El documento de Adam dice: "...muchas funciones objetivo se componen de una suma de subfunciones evaluadas en diferentes submuestras de datos; en este caso la optimización puede hacerse más eficiente tomando pasos de gradiente con respecto a subfunciones individuales..." En este caso, lo que quieren decir es que la función objetivo es una suma de errores sobre los ejemplos de entrenamiento, y el entrenamiento puede hacerse sobre ejemplos individuales o sobre minilotes. Esto es lo mismo que en el descenso de gradiente estocástico (SGD), que es más eficiente para los problemas a gran escala que el entrenamiento por lotes porque las actualizaciones de los parámetros son más frecuentes.
En cuanto a por qué funciona Adam, utiliza algunos trucos.
Uno de estos trucos es el impulso, que puede dar una convergencia más rápida. Imagina una función objetivo que tiene la forma de un cañón largo y estrecho que se inclina gradualmente hacia un mínimo. Digamos que queremos minimizar esta función utilizando el descenso de gradiente. Si partimos de algún punto de la pared del cañón, el gradiente negativo apuntará en la dirección del descenso más pronunciado, es decir, principalmente hacia el fondo del cañón. Esto se debe a que las paredes del cañón son mucho más empinadas que la pendiente gradual del cañón hacia el mínimo. Si el ritmo de aprendizaje (es decir, el tamaño del paso) es pequeño, podríamos descender hasta el fondo del cañón y luego seguirlo hacia el mínimo. Pero el progreso sería lento. Podríamos aumentar la tasa de aprendizaje, pero esto no cambiaría la dirección de los pasos. En este caso, sobrepasaríamos el suelo del cañón y acabaríamos en la pared opuesta. Entonces repetiríamos este patrón, oscilando de pared en pared mientras avanzamos lentamente hacia el mínimo. El impulso puede ayudar en esta situación.
El impulso significa simplemente que alguna fracción de la actualización anterior se añade a la actualización actual, de modo que las actualizaciones repetidas en una dirección concreta se componen; acumulamos impulso, moviéndonos cada vez más rápido en esa dirección. En el caso del cañón, se acumula impulso en la dirección del mínimo, ya que todas las actualizaciones tienen un componente en esa dirección.
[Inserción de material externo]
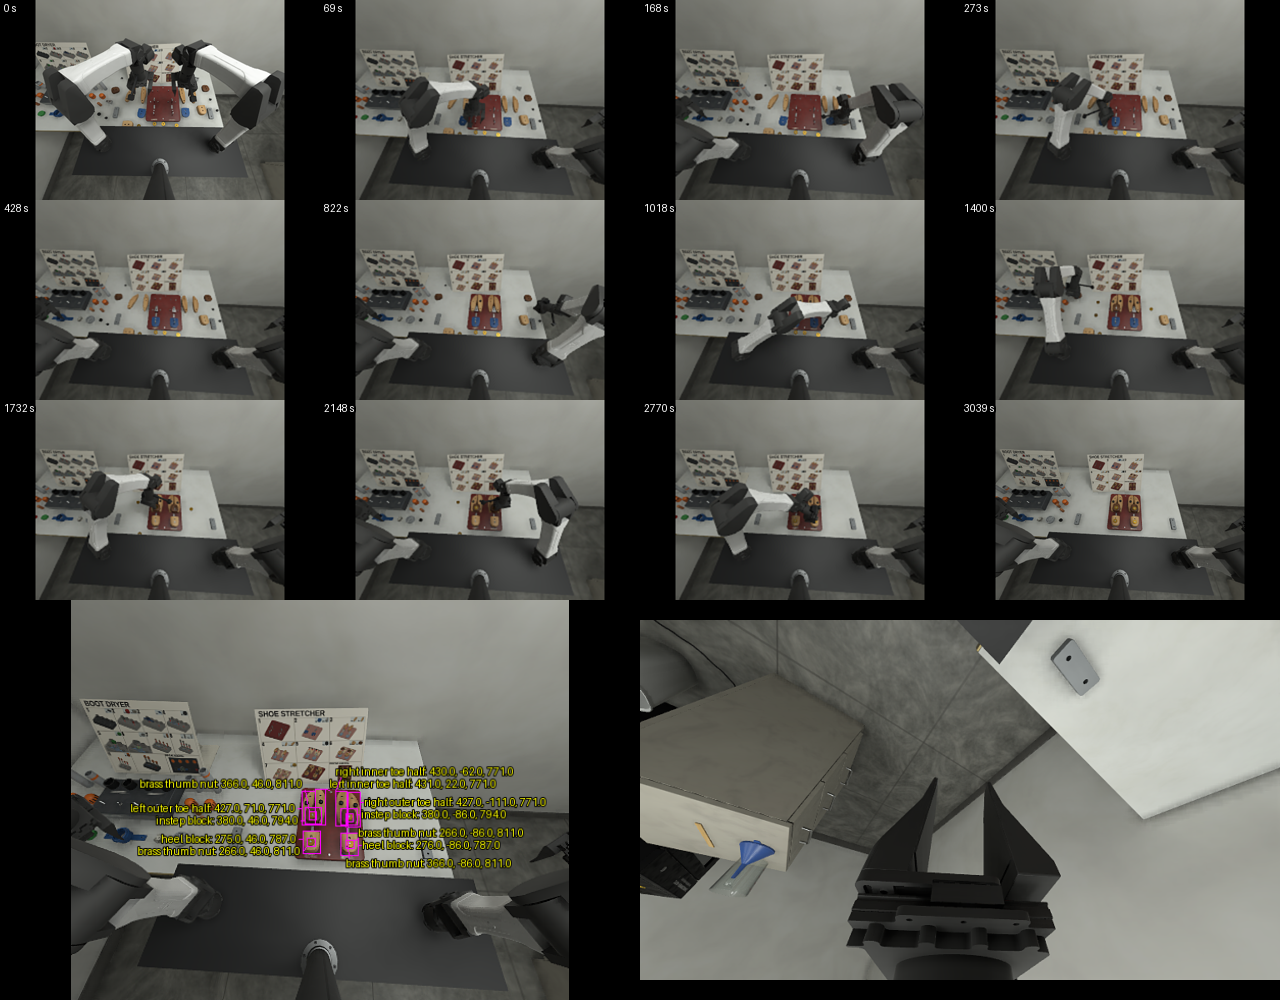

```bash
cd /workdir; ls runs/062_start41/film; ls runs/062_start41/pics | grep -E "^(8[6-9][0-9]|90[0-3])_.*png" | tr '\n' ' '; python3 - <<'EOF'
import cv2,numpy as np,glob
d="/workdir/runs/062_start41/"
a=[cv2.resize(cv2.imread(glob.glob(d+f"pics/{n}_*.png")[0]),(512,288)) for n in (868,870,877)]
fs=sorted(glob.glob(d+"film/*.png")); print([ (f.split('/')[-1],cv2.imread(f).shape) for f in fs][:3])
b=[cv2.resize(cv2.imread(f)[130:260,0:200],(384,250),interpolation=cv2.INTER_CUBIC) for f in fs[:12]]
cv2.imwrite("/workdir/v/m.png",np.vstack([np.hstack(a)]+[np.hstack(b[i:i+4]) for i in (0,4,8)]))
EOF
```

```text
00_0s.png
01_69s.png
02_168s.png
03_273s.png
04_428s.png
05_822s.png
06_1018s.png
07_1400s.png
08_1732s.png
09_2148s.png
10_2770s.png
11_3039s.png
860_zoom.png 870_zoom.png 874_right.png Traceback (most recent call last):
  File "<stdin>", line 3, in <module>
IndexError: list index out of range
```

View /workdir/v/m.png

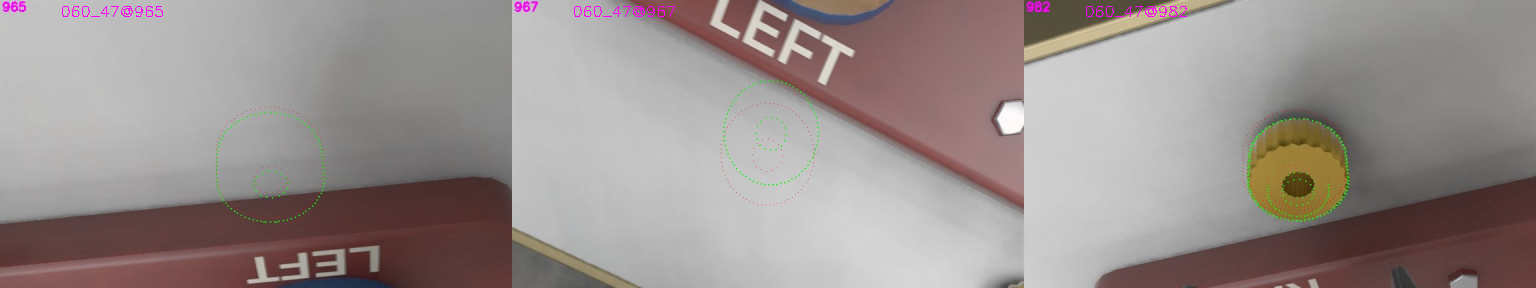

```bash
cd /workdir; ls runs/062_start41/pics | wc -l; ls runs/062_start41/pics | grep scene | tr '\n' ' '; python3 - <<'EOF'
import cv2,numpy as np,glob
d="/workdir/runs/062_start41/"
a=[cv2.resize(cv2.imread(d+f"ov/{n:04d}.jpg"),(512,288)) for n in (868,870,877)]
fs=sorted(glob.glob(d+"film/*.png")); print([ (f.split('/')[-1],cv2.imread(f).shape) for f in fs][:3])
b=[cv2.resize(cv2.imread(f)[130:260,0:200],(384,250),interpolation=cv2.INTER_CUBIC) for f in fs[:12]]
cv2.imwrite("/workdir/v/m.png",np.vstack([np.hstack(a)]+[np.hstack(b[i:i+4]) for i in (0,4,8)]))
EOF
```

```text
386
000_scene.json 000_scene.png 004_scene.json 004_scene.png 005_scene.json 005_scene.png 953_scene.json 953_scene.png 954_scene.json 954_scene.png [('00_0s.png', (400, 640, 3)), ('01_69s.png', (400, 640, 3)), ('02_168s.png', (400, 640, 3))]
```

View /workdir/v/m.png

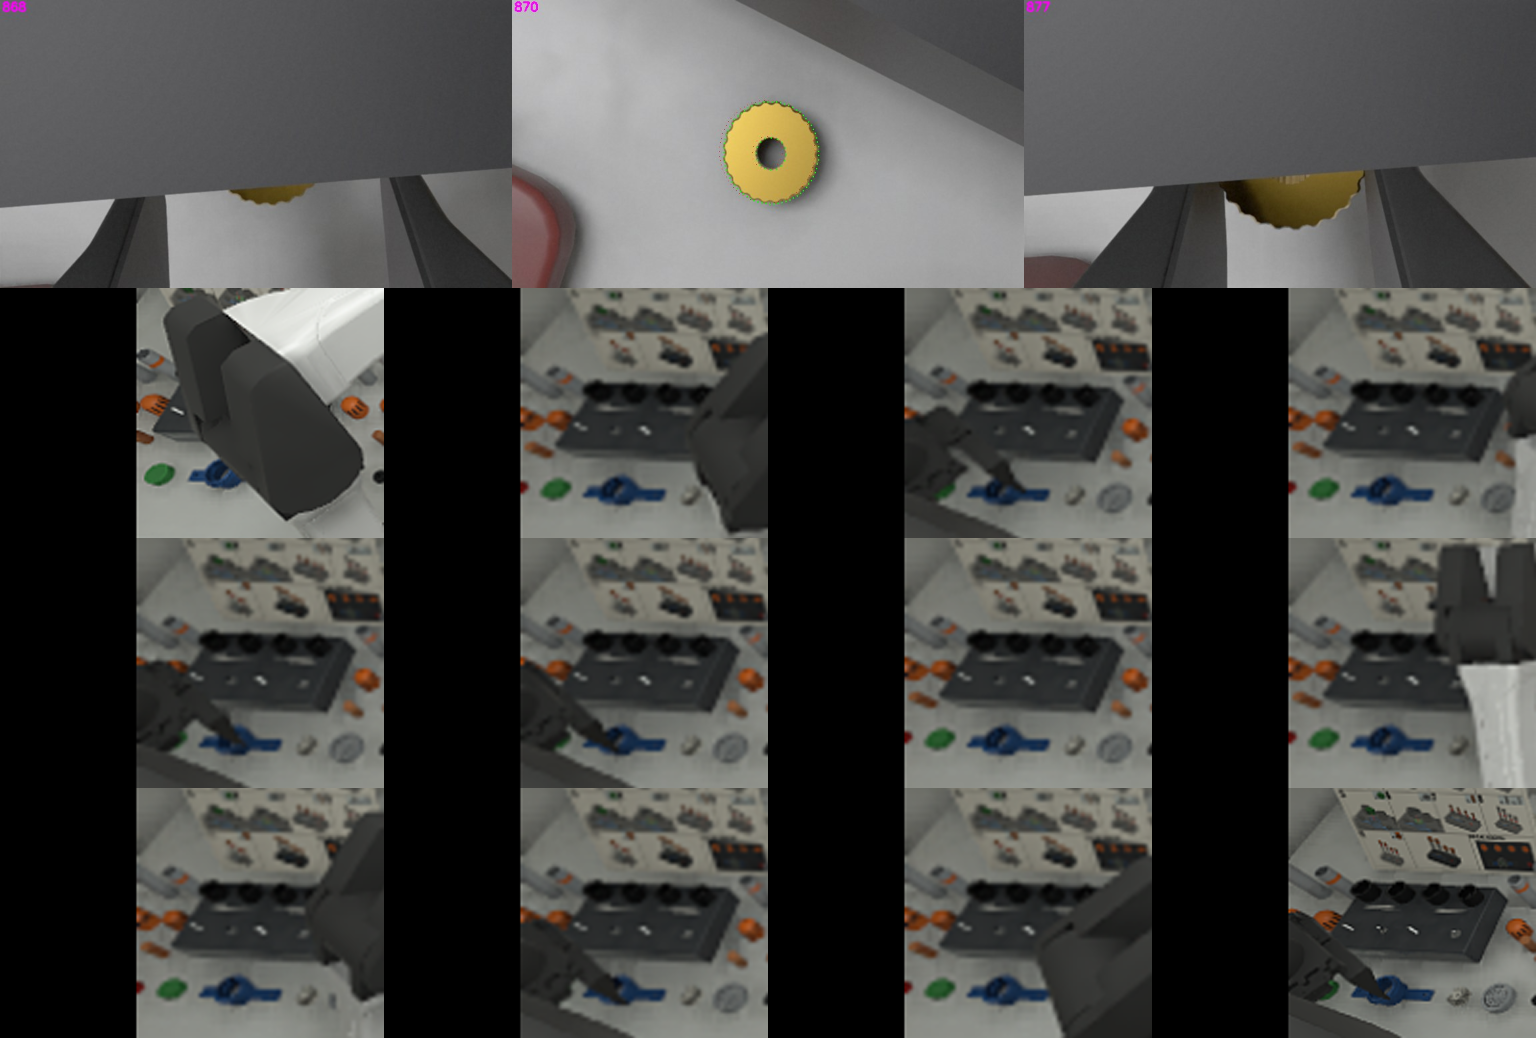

Por el contrario, el movimiento de ida y vuelta a través de las paredes del cañón implica invertir constantemente la dirección, por lo que el impulso ayudaría a amortiguar las oscilaciones en esas direcciones.
Otro truco que utiliza Adam es seleccionar de forma adaptativa una tasa de aprendizaje distinta para cada parámetro. Los parámetros que normalmente recibirían actualizaciones más pequeñas o menos frecuentes reciben actualizaciones más grandes con Adam (lo contrario también es cierto). Esto acelera el aprendizaje en los casos en los que las tasas de aprendizaje adecuadas varían según los parámetros. Por ejemplo, en las redes profundas, los gradientes pueden ser pequeños en las primeras capas, y tiene sentido aumentar las tasas de aprendizaje para los parámetros correspondientes. Otra ventaja de este enfoque es que, como las tasas de aprendizaje se ajustan automáticamente, el ajuste manual es menos importante. El SGD estándar requiere un ajuste cuidadoso (y posiblemente en línea) de las tasas de aprendizaje, pero esto es menos cierto con Adam y los métodos relacionados. Sigue siendo necesario seleccionar los hiperparámetros, pero el rendimiento es menos sensible a ellos que a las tasas de aprendizaje de SGD.
Métodos relacionados :
El impulso se utiliza a menudo con la SGD estándar. Una versión mejorada se denomina impulso de Nesterov o gradiente acelerado de Nesterov. Otros métodos que utilizan tasas de aprendizaje ajustadas automáticamente para cada parámetro son Adagrad, RMSprop y Adadelta. RMSprop y Adadelta solucionan un problema de Adagrad que podía hacer que el aprendizaje se detuviera. Adam es similar a RMSprop con impulso. Nadam modifica a Adam para que utilice el impulso Nesterov en lugar del impulso clásico.
Referencias :
Kingma y Ba (2014) . Adam: Un método de optimización estocástica.
Goodfellow et al. (2016) . Aprendizaje profundo, capítulo 8.
Diapositivas del curso de Geoff Hinton
Dozat (2016) . Incorporación del impulso de Nesterov a Adam.